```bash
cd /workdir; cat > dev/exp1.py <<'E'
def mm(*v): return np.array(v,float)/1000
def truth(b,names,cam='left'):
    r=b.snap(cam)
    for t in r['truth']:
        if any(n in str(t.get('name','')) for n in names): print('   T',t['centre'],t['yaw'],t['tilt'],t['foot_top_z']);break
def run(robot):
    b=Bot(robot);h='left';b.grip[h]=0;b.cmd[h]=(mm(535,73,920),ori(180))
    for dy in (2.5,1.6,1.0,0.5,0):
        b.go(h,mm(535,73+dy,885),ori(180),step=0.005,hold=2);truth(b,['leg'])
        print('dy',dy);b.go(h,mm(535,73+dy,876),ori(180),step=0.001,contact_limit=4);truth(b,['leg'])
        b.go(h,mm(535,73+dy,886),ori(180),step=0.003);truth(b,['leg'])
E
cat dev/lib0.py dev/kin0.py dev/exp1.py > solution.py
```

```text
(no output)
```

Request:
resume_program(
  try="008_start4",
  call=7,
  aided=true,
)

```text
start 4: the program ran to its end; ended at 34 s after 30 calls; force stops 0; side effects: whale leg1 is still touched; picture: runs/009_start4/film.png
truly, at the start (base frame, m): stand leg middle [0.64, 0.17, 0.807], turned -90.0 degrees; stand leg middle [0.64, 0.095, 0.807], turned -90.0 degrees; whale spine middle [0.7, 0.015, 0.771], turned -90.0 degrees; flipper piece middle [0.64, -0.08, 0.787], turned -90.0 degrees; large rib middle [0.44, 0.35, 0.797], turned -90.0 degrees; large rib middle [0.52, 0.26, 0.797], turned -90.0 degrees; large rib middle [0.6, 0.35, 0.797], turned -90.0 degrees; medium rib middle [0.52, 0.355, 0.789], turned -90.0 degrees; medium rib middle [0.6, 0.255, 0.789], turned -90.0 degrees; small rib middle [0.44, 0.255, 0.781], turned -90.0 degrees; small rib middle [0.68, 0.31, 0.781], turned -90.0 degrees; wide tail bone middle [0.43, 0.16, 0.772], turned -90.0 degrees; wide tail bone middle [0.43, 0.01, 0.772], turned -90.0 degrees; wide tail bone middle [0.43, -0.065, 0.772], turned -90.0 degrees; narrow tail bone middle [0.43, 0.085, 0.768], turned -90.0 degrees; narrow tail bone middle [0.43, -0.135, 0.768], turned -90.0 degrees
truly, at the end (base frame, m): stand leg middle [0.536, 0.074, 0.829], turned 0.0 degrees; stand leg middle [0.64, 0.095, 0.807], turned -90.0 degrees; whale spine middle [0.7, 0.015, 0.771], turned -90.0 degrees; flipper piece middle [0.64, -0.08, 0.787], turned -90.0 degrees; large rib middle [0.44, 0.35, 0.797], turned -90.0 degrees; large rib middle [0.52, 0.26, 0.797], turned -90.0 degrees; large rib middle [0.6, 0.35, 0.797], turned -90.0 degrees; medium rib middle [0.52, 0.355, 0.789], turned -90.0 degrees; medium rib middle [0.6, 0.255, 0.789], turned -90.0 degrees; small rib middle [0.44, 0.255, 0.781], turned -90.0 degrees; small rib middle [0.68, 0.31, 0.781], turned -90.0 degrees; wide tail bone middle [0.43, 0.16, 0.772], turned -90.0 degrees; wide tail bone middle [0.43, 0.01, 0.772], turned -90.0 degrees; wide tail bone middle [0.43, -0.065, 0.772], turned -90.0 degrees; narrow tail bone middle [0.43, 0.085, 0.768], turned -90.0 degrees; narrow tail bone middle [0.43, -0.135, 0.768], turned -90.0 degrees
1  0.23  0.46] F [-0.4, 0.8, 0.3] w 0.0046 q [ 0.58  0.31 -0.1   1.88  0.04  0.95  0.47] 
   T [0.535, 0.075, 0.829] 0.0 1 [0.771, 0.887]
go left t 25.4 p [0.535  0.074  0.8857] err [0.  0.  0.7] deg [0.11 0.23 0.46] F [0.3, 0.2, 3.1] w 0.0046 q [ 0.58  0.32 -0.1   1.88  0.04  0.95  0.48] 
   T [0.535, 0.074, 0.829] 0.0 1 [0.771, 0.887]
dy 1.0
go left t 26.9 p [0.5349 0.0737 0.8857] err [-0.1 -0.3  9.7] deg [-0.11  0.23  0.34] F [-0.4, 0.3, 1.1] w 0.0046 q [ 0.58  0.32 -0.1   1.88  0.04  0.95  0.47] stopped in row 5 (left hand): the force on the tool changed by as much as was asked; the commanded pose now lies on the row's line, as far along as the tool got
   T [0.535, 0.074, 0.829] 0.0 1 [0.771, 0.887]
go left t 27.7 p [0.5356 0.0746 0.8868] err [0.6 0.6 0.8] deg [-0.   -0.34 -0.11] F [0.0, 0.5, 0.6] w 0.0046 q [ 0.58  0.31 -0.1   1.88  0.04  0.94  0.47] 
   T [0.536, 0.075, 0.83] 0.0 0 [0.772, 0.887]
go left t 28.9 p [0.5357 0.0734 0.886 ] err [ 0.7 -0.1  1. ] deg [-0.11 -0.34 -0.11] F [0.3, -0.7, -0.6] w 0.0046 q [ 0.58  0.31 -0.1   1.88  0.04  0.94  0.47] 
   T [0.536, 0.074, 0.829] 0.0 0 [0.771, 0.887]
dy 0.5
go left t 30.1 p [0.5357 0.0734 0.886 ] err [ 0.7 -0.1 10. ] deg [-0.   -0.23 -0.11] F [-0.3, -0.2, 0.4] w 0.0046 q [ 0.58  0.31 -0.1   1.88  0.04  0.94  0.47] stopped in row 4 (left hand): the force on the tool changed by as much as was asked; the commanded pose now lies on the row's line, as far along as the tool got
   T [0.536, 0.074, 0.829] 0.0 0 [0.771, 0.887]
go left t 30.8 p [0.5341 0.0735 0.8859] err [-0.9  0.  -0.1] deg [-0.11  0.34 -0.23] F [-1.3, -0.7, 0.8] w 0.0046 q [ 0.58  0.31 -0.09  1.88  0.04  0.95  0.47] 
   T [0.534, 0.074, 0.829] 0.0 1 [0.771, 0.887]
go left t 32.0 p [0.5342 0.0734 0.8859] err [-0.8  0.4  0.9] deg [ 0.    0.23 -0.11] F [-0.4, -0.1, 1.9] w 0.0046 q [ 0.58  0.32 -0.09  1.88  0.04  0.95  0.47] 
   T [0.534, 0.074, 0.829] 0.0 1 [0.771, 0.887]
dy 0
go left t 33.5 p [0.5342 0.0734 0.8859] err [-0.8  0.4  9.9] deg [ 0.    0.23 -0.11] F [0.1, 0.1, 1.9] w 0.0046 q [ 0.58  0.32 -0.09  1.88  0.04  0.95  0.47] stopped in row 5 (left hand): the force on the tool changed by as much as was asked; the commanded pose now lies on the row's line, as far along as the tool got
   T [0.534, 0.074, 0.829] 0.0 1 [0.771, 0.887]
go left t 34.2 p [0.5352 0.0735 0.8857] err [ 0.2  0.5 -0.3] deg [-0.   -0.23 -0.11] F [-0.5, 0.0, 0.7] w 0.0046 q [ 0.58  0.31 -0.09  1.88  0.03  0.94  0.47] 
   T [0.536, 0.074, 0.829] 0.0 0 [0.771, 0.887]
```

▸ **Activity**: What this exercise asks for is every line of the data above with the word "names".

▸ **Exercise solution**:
def truth(b,names,cam='left'):
        if any(n in str(t.get('name','')) for n in names): print('   T',t['centre'],t['yaw'],t['tilt'],t['foot_top_z']);break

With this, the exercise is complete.